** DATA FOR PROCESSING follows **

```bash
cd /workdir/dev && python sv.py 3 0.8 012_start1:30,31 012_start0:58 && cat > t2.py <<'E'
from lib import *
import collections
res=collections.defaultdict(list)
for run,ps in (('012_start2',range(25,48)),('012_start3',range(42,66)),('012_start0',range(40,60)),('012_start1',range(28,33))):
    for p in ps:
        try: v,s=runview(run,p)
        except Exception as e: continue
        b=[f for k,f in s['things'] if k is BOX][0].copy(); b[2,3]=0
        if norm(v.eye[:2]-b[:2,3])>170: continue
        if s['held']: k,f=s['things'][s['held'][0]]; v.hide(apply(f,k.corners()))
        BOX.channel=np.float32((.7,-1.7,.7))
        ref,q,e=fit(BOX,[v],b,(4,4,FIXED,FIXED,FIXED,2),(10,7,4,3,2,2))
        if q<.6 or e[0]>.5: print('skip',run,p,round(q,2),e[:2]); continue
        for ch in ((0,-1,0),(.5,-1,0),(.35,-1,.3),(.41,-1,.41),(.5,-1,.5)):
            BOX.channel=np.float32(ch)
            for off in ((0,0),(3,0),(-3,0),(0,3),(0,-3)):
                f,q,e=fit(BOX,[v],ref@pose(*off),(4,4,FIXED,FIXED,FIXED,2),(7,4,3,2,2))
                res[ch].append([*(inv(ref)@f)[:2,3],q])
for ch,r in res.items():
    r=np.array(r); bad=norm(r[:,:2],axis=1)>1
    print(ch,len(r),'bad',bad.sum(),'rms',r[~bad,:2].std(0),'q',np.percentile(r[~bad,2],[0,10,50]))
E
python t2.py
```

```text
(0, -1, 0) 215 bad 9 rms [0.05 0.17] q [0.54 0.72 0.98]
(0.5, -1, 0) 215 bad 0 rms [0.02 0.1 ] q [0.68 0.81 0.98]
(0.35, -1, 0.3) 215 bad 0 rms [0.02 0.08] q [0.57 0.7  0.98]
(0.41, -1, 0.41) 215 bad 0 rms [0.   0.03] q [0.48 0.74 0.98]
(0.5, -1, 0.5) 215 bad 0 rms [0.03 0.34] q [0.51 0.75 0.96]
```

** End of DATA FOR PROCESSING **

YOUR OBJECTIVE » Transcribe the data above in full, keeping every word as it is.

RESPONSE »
```bash
cd /workdir/dev && python sv.py 3 0.8 012_start1:30,31 012_start0:58 && cat > t2.py <<'E'
from lib import *
import collections
res=collections.defaultdict(list)
for run,ps in (('012_start2',range(25,48)),('012_start3',range(42,66)),('012_start0',range(40,60)),('012_start1',range(28,33))):
    for p in ps:
        try: v,s=runview(run,p)
        except Exception as e: continue
        b=[f for k,f in s['things'] if k is BOX][0].copy(); b[2,3]=0
        if norm(v.eye[:2]-b[:2,3])>170: continue
        if s['held']: k,f=s['things'][s['held'][0]]; v.hide(apply(f,k.corners()))
        BOX.channel=np.float32((.7,-1.7,.7))
        ref,q,e=fit(BOX,[v],b,(4,4,FIXED,FIXED,FIXED,2),(10,7,4,3,2,2))
        if q<.6 or e[0]>.5: print('skip',run,p,round(q,2),e[:2]); continue
        for ch in ((0,-1,0),(.5,-1,0),(.35,-1,.3),(.41,-1,.41),(.5,-1,.5)):
            BOX.channel=np.float32(ch)
            for off in ((0,0),(3,0),(-3,0),(0,3),(0,-3)):
                f,q,e=fit(BOX,[v],ref@pose(*off),(4,4,FIXED,FIXED,FIXED,2),(7,4,3,2,2))
                res[ch].append([*(inv(ref)@f)[:2,3],q])
for ch,r in res.items():
    r=np.array(r); bad=norm(r[:,:2],axis=1)>1
    print(ch,len(r),'bad',bad.sum(),'rms',r[~bad,:2].std(0),'q',np.percentile(r[~bad,2],[0,10,50]))
E
python t2.py
```

```text
(0, -1, 0) 215 bad 9 rms [0.05 0.17] q [0.54 0.72 0.98]
(0.5, -1, 0) 215 bad 0 rms [0.02 0.1 ] q [0.68 0.81 0.98]
(0.35, -1, 0.3) 215 bad 0 rms [0.02 0.08] q [0.57 0.7  0.98]
(0.41, -1, 0.41) 215 bad 0 rms [0.   0.03] q [0.48 0.74 0.98]
(0.5, -1, 0.5) 215 bad 0 rms [0.03 0.34] q [0.51 0.75 0.96]
```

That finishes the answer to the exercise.